Plongée dans l’univers de Ko Ko Mo, duo explosif qui fusionne rock vintage et électro moderne. Entre confidences sur la création de leur nouvel album et anecdotes de tournée, ils nous dévoilent leur processus créatif, leurs inspirations et leur volonté de toujours repousser les limites.
Votre album précédent, "Need Some Mo", est sorti en 2022, à une période pleine d’incertitudes, en pleine sortie de pandémie. Comment avez-vous vécu cette sortie dans un tel contexte ? Ce succès a-t-il été inattendu compte tenu des circonstances ? Et est-ce que cela vous a mis un peu de pression pour faire encore mieux cette fois-ci ?
K20 : Need Some Mo a été composé pendant la pandémie. On ne s’est pas laissé décourager. Notre manageuse nous a bien motivés pour avancer sur cet album. On a eu la chance de disposer d’une maison, avec tout le matériel nécessaire pour enregistrer. On était dans de bonnes conditions, et par rapport à certains amis artistes qui ont connu des difficultés, on se considère chanceux. Le disque est sorti et on a pu commencer la tournée juste après la fin des restrictions. Il a été très bien accueilli, autant par les médias qu’en live.
Warren : On a été très surpris. Ce qui nous a le plus étonnés, c’est que la tournée qui a suivi a été une vraie tournée, avec de nombreuses dates en France, sur un rythme intense et condensé, ce qu’on n’avait jamais fait avant. On craignait un peu certaines régions où l’on n’avait jamais joué, en se demandant : “Est-ce qu’il y aura du monde ?” Et la grande surprise, c’est que c’était presque complet à chaque fois. Ça, c’était une vraie satisfaction. Donc oui, ça met un peu de pression pour la suite.
Vous avez même joué aux Vieilles Charrues !
Warren : Oui, c’était incroyable ! On jouait entre Blur et Shaka Ponk. Un vrai cadeau.
L’esthétique en noir et blanc de la pochette de "Stripted", où vous apparaissez pour la première fois, contraste avec vos visuels précédents, très colorés. Quelle est la signification de ce choix ? Vouliez-vous affirmer visuellement le contraste entre vos influences rock et électro ?
Warren : Oui, tout à fait. Musicalement, on voulait prendre une direction plus marquée, avec moins de compromis et des partis-pris clairs. On a essayé de laisser chaque morceau vivre, et s’il était bien défini dans un style, de l’assumer pleinement. Ce qui a changé, aussi, c’est qu’en studio, on n’était plus seulement deux, mais quatre. On était avec Loris, qui avait mixé l’album précédent et nos concerts, et avec Yohann. Ils ont apporté un regard extérieur, et ça nous a poussés à essayer des choses sans hésiter. Ce résultat est en partie grâce à eux.

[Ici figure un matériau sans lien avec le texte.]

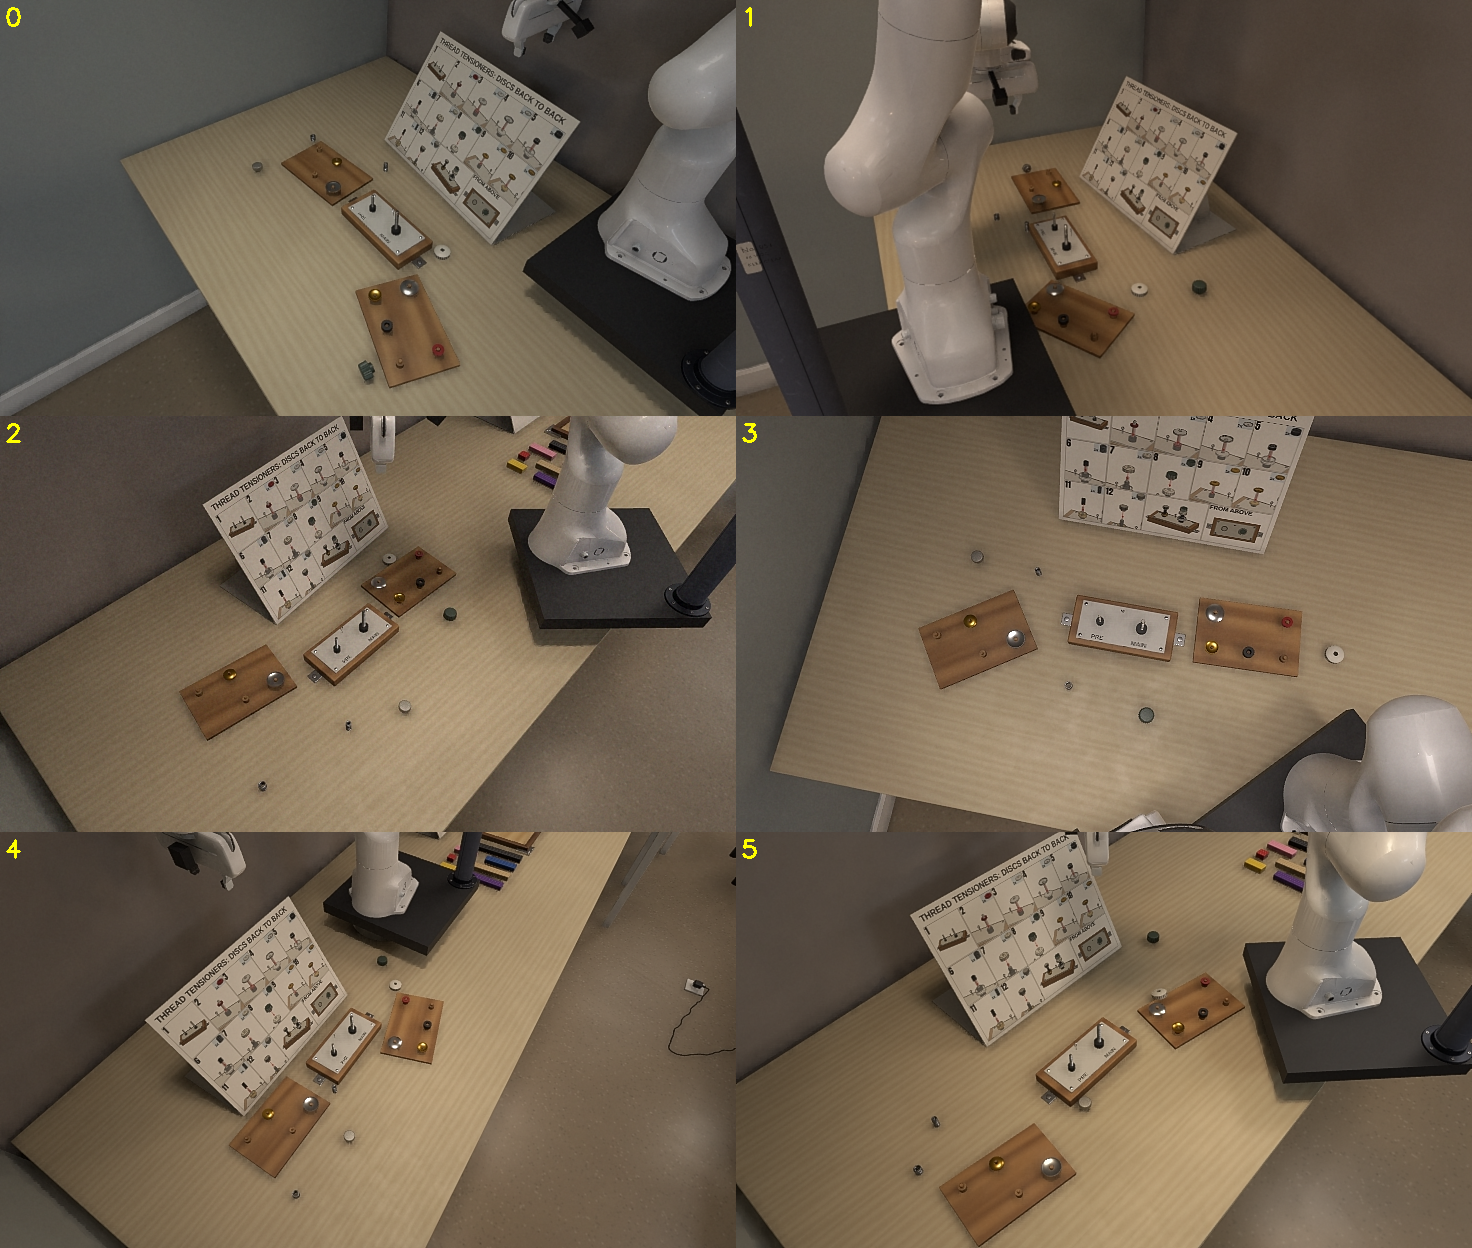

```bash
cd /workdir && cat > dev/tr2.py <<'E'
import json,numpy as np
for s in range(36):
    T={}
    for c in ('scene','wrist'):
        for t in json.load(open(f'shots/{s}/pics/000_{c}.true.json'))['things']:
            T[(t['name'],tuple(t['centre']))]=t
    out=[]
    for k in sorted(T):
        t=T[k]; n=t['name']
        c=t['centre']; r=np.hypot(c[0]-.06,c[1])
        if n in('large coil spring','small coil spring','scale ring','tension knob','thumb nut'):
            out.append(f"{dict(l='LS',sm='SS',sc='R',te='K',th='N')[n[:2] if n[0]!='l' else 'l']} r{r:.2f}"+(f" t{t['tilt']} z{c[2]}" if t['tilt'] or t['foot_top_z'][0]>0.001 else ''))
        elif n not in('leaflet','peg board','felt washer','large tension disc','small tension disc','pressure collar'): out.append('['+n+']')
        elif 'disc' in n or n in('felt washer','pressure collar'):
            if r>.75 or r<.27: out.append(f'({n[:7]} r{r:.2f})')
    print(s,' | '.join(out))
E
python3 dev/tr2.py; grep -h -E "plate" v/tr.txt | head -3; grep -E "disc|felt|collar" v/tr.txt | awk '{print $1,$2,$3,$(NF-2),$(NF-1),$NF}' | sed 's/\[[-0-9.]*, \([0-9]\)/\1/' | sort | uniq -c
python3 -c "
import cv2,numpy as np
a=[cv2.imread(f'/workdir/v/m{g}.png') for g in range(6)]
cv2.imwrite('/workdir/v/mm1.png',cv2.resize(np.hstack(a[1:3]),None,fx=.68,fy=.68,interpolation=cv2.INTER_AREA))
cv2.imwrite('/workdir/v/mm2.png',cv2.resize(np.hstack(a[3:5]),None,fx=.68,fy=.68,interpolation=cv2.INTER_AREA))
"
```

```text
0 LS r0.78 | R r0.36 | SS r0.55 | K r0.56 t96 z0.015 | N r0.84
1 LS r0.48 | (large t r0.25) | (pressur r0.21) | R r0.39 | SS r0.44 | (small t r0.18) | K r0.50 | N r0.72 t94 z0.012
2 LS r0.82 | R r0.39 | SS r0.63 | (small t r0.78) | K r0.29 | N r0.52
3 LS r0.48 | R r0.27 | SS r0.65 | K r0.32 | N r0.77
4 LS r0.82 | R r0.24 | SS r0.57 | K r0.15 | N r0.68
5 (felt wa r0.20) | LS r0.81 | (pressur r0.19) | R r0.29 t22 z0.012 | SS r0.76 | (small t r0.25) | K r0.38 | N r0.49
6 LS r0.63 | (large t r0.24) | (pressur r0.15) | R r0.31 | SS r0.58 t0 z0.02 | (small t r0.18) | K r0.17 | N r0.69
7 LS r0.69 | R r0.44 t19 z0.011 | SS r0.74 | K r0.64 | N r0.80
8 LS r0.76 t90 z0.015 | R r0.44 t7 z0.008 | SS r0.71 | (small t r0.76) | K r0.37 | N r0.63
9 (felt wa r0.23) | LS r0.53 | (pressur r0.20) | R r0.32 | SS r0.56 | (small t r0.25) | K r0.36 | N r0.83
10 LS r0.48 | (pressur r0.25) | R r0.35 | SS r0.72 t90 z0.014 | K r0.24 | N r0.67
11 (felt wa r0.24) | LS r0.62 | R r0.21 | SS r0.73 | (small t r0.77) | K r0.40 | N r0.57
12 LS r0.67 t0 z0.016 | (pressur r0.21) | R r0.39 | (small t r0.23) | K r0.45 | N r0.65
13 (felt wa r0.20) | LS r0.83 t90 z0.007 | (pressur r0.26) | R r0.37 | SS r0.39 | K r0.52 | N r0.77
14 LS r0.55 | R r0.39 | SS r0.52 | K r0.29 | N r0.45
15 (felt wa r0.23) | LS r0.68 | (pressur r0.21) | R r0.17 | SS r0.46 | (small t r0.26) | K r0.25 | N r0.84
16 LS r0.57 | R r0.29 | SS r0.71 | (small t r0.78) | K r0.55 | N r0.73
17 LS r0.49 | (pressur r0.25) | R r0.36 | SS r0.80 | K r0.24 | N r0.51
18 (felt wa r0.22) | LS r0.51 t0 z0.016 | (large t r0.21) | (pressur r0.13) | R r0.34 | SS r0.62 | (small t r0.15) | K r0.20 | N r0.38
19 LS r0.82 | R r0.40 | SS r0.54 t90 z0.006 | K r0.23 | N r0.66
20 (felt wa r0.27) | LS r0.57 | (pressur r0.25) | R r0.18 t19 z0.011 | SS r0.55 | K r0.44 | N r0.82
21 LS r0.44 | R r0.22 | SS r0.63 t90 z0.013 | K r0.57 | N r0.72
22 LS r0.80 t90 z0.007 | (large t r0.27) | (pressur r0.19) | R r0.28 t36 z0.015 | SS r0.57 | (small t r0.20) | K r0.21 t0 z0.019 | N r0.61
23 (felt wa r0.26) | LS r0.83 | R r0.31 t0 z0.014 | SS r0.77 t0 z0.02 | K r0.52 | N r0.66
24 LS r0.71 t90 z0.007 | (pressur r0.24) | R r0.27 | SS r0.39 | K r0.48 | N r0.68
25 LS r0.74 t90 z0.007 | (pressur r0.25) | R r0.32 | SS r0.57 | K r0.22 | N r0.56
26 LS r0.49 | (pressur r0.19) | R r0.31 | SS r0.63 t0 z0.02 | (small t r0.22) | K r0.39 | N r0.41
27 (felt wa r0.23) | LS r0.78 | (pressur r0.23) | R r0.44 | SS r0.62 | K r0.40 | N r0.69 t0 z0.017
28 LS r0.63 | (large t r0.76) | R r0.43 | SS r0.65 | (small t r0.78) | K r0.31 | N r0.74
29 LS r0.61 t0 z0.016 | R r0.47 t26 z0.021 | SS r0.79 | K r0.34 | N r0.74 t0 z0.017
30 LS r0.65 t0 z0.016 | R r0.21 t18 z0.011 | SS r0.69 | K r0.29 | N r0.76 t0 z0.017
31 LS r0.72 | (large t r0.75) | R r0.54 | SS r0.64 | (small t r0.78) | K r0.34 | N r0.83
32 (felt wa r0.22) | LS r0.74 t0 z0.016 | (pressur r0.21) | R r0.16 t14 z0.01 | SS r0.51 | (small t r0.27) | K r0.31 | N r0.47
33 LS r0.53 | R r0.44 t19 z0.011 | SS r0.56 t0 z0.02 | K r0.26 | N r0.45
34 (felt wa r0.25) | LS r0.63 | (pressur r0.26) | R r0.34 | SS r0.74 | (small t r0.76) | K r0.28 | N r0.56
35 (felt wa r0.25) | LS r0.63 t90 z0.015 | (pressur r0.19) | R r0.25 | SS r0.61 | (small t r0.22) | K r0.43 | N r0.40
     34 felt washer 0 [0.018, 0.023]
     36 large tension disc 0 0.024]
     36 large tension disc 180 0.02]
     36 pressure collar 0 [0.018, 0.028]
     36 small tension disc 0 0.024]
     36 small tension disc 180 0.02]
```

Vous aviez besoin d’être poussés ? Vous me disiez tout à l’heure que votre manageuse vous avait boostés pendant la pandémie. Là, vous avez encore été accompagnés pour cet album. Vous ressentez peut-être les limites du duo ? Cette nouvelle configuration vous donne l’impression qu’à plusieurs, on est plus forts et qu’on peut aller plus loin ?
K20 : C’est tout à fait ça. Pour un quatrième album, le faire à deux aurait conduit à des compromis, sans parti-pris aussi affirmé. Avoir d’autres oreilles, d’autres regards, d’autres idées, ça pousse l’album plus loin. Ce résultat, on le doit à cette dynamique collective, pas seulement à nous deux.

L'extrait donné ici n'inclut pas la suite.